The emails were submitted as evidence as part of that case. They have also been submitted as part of a civil fraud lawsuit filed by Yukos’ former management that is due to come to trial on June 10 in the UK High Court. The suit alleges Foresman, as vice-chairman of Renaissance Capital, played a key role in paving the way for the consortium to knowingly participate in a rigged auction for the Yukos subsidiary. It alleges the foreign investors who formed the consortium stood to make enormous personal gain, and seeks tens of millions of dollars in damages.

In his statement to Reuters, Foresman said he is contesting the lawsuit vigorously.

Among the foreign bankers that joined the investor consortium with Foresman was Stephen Jennings, a tall and lanky New Zealander. Jennings founded Renaissance Capital in 1995, and the bank became a symbol of Russia’s transition to a market economy. In an interview in 2005 with the Financial Times, Jennings professed hopes that Russia’s economic growth under Putin would one day produce a middle class strong enough to counter any authoritarian turn.

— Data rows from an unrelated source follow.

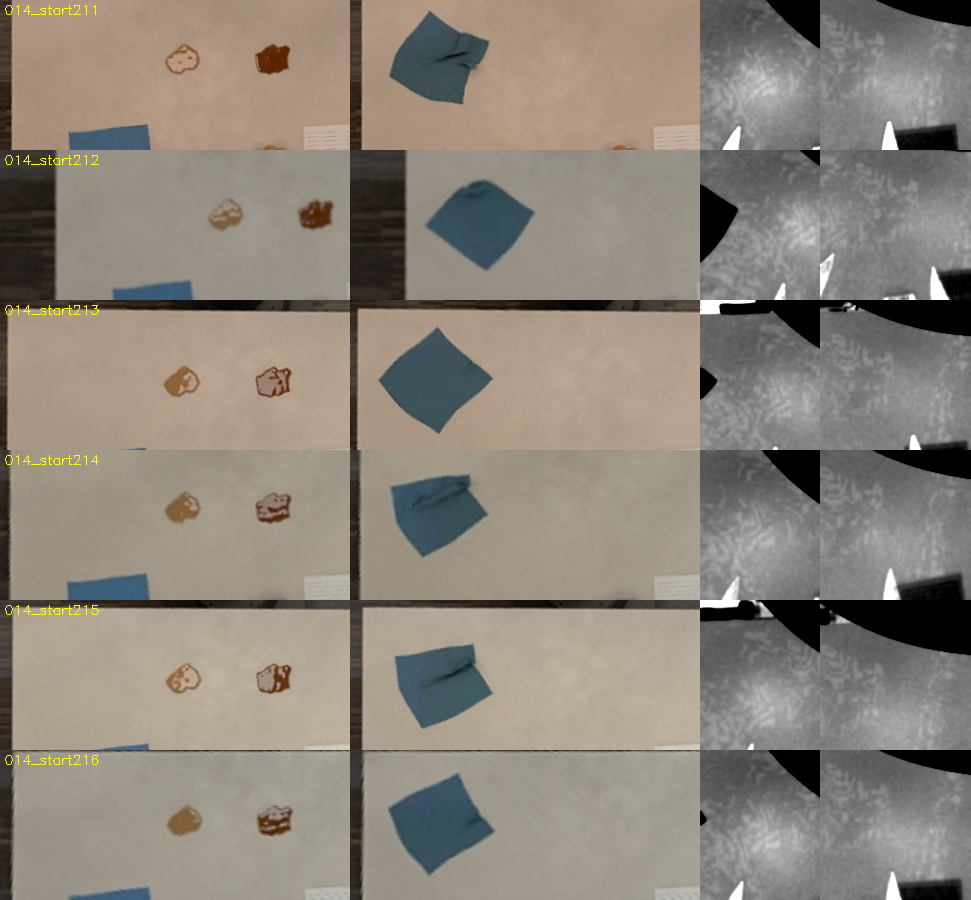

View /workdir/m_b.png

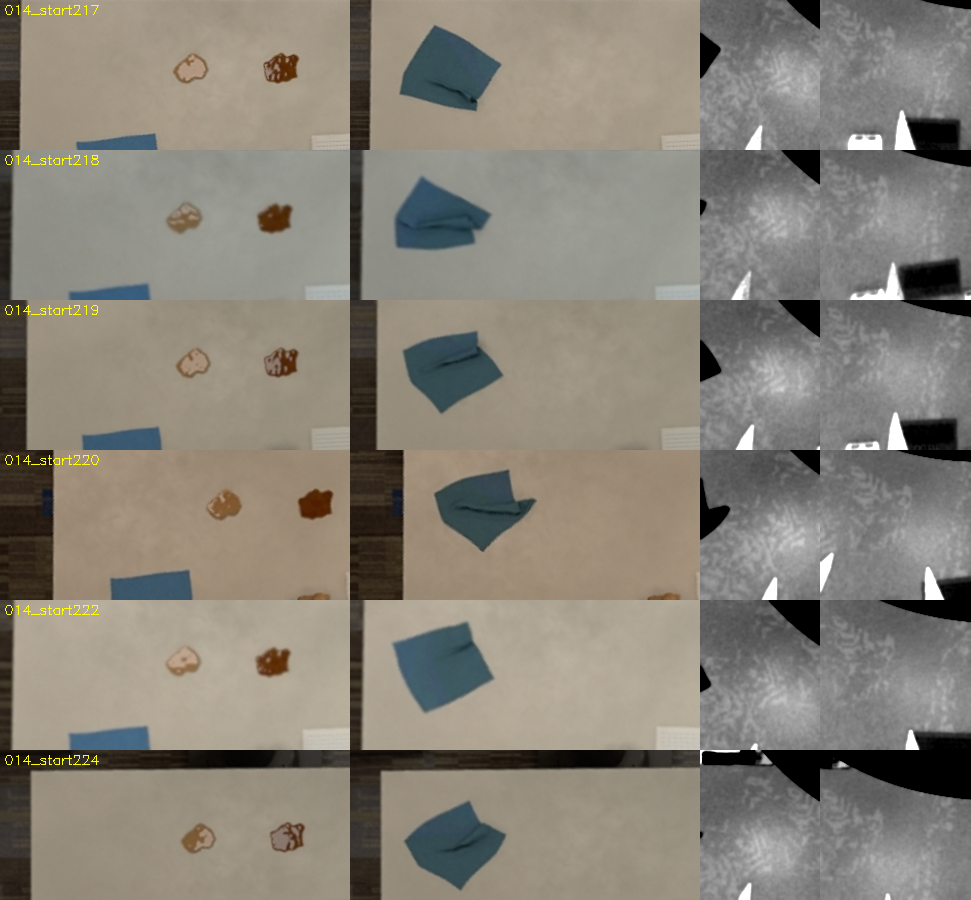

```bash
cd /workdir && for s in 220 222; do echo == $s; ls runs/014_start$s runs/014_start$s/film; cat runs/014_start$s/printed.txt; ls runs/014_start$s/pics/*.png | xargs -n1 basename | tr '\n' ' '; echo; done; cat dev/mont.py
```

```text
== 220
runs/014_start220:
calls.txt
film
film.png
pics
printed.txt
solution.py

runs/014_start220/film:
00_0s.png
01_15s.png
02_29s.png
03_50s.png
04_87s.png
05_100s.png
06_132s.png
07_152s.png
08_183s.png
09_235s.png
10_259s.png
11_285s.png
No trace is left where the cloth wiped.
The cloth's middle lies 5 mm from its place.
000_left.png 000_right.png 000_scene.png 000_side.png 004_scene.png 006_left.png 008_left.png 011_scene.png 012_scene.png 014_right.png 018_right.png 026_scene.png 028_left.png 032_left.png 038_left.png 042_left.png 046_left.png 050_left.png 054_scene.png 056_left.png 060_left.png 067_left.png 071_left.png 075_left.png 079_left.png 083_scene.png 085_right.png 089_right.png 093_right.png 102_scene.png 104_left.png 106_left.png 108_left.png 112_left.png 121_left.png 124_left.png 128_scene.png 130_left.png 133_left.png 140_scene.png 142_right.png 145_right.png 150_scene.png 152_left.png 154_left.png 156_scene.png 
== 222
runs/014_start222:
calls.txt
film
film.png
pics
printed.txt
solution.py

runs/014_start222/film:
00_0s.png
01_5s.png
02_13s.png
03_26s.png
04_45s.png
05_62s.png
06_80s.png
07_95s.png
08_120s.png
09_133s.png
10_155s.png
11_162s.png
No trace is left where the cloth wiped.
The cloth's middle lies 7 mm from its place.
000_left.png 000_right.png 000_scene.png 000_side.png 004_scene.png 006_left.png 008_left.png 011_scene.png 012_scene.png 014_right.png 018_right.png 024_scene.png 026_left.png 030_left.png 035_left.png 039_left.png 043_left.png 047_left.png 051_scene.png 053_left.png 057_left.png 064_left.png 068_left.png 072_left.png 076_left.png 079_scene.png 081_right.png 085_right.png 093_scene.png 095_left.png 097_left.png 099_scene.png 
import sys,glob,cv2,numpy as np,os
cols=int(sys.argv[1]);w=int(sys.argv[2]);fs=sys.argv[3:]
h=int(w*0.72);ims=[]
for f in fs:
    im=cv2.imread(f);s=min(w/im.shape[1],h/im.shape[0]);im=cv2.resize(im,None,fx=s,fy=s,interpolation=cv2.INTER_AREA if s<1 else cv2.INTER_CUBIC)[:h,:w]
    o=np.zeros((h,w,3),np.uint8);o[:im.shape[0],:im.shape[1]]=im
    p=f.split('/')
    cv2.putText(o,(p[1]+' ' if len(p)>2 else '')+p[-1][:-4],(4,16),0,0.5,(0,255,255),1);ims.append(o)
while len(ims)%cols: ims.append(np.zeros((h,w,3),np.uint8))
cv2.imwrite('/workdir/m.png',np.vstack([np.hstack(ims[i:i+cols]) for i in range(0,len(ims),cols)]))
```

Instead, the lawsuit alleges, Foresman and Jennings sought to benefit from Kremlin abuses of the market system and the rule of law. They acted, the suit claims, together with the two other main Western investors in the consortium: Stephen Lynch, a former U.S. Peace Corps volunteer, and Richard Deitz, the wiry founder of hedge fund VR Capital, which has offices in New York, London and Moscow.

Deitz and Jennings declined to comment for this article. Lynch didn’t respond to emailed questions. A person familiar with the consortium rejected any suggestion that the auction was rigged.

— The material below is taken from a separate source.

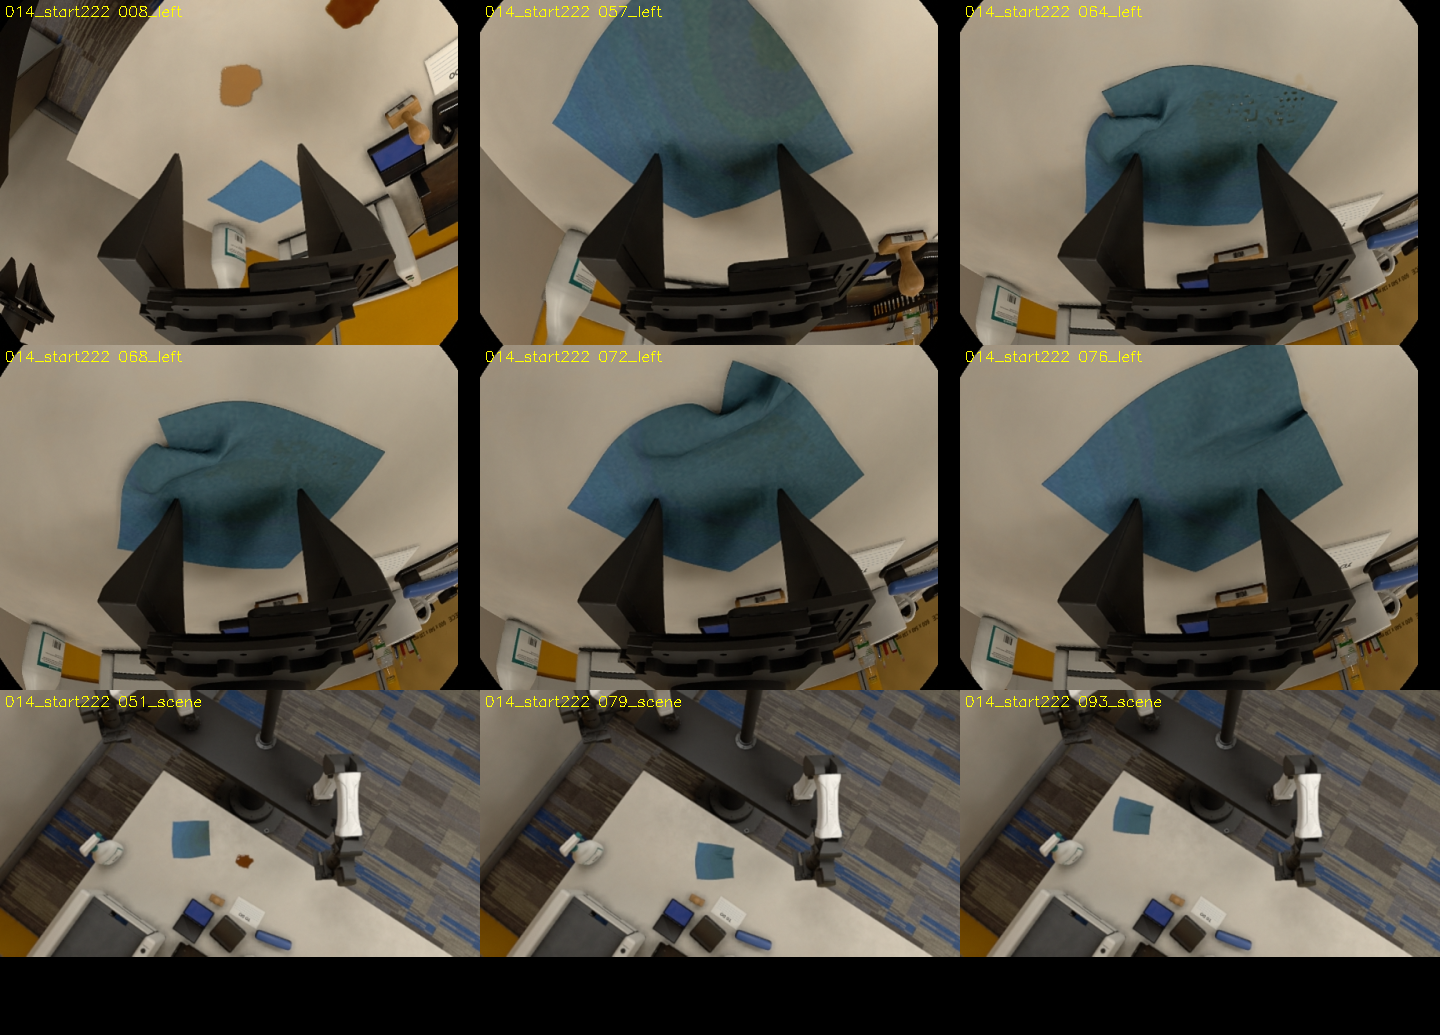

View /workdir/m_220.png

The auction of Yukos Finance BV, a Dutch subsidiary of Khodorkovsky’s oil company. was the last in a series of Yukos bankruptcy sales by the Kremlin. These sales were to pay off more than $33 billion in back-tax bills levied against Yukos by Moscow after Khodorkovsky posed a political challenge to the Kremlin and was jailed for fraud. The Yukos bankruptcy transformed Rosneft from a state-owned minnow to Russia’s biggest oil company after it snapped up most of the assets. The Dutch unit was a prize: It held up to $1.5 billion in cash reserves, of which up to $650 million was net of debt. It also had a 49% stake in a strategically important Slovakian pipeline operator, Transpetrol, which later sold in 2009 for $240 million.

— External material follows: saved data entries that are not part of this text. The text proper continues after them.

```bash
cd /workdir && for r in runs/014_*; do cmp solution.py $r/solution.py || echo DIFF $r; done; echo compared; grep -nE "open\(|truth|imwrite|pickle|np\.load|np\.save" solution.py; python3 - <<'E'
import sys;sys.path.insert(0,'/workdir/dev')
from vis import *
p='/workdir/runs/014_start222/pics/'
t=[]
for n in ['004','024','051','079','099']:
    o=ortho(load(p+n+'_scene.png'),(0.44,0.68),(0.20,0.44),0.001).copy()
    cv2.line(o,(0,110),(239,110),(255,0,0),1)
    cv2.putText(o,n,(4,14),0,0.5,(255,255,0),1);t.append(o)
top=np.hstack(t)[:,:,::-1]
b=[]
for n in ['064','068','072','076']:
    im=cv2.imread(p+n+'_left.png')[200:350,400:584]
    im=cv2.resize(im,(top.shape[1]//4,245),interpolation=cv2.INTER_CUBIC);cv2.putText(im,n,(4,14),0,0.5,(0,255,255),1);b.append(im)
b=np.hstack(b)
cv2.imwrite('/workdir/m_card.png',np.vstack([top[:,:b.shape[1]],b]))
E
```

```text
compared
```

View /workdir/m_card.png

The bankruptcy auction took place on Aug. 15, 2007. The foreign investor consortium, acting through a Russian bidding vehicle, named Promneftstroy, won the auction for less than $310 million – well below the roughly $890 million combined value of the Yukos unit’s net cash reserves and its Transpetrol stake. The consortium won after making just three bids against a rival company, Versar, which, according to Yukos, never participated in any business apart from unsuccessfully bidding in Yukos auctions. Versar ceased to exist in 2010 when it was merged into another company, Russian corporate records show.

Foresman had begun urging executives at Renaissance Capital to take part in the Yukos bankruptcy auctions earlier that year, the emails show.

In an email dated Feb. 21, 2007, Foresman wrote to three senior executives at “RC” – Renaissance Capital – pointing to the Kremlin-run Yukos asset auctions as an opportunity.

“I have reason to believe that RC, and only RC, can pull off the trade of our lives,” Foresman wrote. “We could pull off something that makes us huge profit, makes top global investors very happy, materially mitigates Rosneft’s litigation risk. And allows the Kremlin to show that the auction of Y assets is not rigged but rather is competitive.” Rosneft’s success in the auctions had raised the possibility of a legal challenge and the Kremlin was under international scrutiny over the process.

A memo drawn up by Renaissance Capital the day before the auction named the deal “Project Surplus” and said it could net the consortium a profit of up to $340 million. The memo, seen by Reuters, indicated the Western bankers believed the auction would go in their favor.

“The opportunity to participate and be the likely winner has largely arisen due to very close relationships that certain Renaissance individuals enjoy with the Kremlin,” the memo said. The Kremlin declined to comment.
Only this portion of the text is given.